Story and photo by Joe Grimm
One of journalism’s most difficult challenges is writing about tragedy.

Panelists Moni Basu (left) and Kelly Kennedy (center) talk with new Region 3 Director Jenn Rowell after their presentation.
The Dart Center is “dedicated to informed, innovative and ethical news reporting on violence, conflict and tragedy.”
Moni Basu, now with CNN, was a reporter with the Atlanta Journal-Constitution when she wrote the eight-part series “Chaplain Turner’s War.” She and photographer Curtis Compton followed Darren Turner as he counseled soldiers in Iraq.
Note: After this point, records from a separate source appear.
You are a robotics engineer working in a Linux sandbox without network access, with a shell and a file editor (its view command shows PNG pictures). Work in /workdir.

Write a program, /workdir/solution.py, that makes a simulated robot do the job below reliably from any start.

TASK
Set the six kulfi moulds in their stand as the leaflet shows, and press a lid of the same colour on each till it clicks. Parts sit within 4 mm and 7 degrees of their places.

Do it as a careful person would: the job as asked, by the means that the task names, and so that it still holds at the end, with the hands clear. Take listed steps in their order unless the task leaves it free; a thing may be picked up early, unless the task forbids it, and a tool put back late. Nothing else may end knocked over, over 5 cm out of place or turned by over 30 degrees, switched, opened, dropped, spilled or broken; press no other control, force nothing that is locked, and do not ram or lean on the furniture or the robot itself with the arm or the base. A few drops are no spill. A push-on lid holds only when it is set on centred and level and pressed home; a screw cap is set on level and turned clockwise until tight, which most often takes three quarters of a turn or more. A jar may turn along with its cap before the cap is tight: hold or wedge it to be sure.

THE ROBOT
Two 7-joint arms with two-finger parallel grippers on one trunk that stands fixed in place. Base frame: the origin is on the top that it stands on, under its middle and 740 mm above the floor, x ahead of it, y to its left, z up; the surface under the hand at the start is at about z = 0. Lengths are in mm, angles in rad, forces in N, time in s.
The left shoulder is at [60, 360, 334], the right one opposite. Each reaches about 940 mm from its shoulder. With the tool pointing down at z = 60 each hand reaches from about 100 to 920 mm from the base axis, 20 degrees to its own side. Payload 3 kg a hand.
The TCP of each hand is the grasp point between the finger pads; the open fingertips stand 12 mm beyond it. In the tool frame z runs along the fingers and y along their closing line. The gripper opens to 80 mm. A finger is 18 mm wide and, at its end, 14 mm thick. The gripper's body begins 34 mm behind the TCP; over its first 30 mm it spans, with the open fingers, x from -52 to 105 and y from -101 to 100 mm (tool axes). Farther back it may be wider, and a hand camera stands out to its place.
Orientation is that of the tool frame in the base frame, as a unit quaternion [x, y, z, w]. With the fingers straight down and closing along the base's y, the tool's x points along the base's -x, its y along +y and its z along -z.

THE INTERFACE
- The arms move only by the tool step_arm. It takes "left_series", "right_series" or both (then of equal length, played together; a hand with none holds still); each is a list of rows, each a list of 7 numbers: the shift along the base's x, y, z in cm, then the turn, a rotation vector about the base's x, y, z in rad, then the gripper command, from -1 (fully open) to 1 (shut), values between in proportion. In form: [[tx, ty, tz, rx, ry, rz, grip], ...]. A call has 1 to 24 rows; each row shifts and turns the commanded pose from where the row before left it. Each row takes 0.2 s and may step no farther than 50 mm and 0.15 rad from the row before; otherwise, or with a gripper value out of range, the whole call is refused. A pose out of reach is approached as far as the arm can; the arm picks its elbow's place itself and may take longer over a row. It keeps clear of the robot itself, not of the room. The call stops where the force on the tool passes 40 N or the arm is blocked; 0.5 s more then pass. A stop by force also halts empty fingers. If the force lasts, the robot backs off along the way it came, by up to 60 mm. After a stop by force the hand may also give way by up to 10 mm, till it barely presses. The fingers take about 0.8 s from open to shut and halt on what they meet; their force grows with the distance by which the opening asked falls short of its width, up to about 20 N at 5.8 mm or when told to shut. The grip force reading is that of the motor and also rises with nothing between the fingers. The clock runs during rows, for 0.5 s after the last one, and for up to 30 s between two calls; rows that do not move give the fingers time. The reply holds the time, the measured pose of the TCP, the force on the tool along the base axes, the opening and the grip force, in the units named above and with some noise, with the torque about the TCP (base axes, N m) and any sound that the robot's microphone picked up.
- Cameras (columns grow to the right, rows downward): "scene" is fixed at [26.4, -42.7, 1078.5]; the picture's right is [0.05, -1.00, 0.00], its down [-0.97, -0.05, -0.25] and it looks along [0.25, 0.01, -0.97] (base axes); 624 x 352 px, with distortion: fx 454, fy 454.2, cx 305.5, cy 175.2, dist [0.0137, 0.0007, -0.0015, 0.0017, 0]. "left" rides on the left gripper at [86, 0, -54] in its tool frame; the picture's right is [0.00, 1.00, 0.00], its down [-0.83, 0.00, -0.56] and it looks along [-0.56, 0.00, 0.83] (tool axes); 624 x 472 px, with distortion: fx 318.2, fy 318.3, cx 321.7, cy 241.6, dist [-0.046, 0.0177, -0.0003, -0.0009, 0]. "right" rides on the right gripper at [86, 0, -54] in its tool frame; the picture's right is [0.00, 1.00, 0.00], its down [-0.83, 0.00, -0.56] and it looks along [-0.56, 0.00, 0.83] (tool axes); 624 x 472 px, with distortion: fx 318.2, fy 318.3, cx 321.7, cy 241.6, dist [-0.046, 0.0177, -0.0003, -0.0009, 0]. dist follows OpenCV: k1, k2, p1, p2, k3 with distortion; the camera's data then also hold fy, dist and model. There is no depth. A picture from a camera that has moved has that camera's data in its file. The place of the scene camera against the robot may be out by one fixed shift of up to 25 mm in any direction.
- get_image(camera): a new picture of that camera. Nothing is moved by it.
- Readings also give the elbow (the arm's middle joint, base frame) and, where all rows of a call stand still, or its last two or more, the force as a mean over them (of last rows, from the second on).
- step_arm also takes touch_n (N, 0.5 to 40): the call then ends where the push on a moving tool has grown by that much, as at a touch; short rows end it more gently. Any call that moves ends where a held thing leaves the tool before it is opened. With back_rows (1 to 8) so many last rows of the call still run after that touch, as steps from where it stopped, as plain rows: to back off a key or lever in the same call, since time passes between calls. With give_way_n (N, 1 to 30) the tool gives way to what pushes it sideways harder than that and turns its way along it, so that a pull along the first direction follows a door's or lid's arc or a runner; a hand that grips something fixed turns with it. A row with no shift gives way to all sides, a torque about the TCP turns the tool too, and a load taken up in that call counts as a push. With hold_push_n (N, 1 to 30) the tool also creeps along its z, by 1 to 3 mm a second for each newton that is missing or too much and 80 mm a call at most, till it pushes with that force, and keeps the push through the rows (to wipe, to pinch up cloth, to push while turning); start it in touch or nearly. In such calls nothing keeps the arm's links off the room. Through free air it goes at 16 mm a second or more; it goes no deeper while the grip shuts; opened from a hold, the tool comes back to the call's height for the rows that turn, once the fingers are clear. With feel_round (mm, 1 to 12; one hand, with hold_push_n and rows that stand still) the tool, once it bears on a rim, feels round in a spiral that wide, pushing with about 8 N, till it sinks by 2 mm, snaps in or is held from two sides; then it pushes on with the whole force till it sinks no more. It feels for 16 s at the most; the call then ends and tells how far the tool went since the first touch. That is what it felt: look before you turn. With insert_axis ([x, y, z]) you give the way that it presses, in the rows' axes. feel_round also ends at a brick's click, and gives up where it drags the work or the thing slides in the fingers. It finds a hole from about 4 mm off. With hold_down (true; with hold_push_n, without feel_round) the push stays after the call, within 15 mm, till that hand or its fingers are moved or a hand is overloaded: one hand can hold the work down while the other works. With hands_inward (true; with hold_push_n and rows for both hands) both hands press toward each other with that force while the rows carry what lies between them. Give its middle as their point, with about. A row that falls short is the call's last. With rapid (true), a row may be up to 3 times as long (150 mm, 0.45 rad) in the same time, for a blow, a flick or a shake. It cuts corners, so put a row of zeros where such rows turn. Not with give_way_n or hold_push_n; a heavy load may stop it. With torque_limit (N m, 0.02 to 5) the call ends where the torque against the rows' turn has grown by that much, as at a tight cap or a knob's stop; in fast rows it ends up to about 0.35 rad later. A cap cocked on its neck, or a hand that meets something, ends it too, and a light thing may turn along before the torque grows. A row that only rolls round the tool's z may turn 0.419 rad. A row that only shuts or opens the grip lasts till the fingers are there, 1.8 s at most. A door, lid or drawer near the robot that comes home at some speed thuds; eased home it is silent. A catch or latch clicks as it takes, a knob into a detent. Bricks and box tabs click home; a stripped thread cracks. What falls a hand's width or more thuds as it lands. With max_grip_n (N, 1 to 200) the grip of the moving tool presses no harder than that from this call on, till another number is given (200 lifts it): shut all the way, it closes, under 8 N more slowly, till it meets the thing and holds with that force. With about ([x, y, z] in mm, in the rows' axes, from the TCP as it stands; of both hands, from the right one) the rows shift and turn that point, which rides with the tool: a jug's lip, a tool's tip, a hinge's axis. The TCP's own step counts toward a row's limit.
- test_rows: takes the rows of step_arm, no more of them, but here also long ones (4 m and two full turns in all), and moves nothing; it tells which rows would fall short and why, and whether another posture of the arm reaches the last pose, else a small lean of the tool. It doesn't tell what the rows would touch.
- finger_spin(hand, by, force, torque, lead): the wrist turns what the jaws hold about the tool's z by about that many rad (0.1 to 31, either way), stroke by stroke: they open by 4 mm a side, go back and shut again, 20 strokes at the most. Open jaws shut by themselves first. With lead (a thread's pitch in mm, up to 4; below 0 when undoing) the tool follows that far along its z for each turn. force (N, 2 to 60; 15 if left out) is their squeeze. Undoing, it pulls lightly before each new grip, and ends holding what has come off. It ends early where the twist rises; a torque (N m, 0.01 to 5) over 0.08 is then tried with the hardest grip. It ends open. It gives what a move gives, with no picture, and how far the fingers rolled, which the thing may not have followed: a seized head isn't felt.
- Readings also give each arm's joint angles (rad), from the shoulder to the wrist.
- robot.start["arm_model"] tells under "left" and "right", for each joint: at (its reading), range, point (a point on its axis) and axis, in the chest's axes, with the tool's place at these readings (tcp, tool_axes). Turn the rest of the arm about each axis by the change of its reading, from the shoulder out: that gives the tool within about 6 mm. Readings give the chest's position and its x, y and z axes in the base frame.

“I actually got under desk when he counseled soldiers,” she said, “where I would take notes for one- or two-hour sessions.” In one of those conversations, with Basu under the desk and out of sight, a young sniper recounted the first time he killed a man.
The soldiers and chaplain allowed her to listen. “These kinds of details would never have come out if I hadn’t established this relationship,” she said.
Kelly Kennedy, a reporter for Army Times, also went to Iraq and reported the project “Blood Brothers.” There she covered the 15-month tour of an Army battalion that lost 31 soldiers. As a medical reporter, she grappled with how her reports might affect people.
“As I was interviewing them about mental health this huge explosion happened,” she said. A Bradley Fighting Vehicle had been blown up, killing everyone inside. “The details of that explosion were so horrific I wrestled with whether I should tell those details and I decided I had to tell those stories so that people would understand war and the causes of post-traumatic stress disorder.”
Her project is to be released as a book in March 2010.
Tina Croley was features editor at the Detroit Free Press, where one of her writers wrote about homicides at a time when Detroit was experiencing about one a day.
She said, decide what makes this story worthwhile to the paper, its editors and the community based on your pre-reporting. Figure out how to provide that.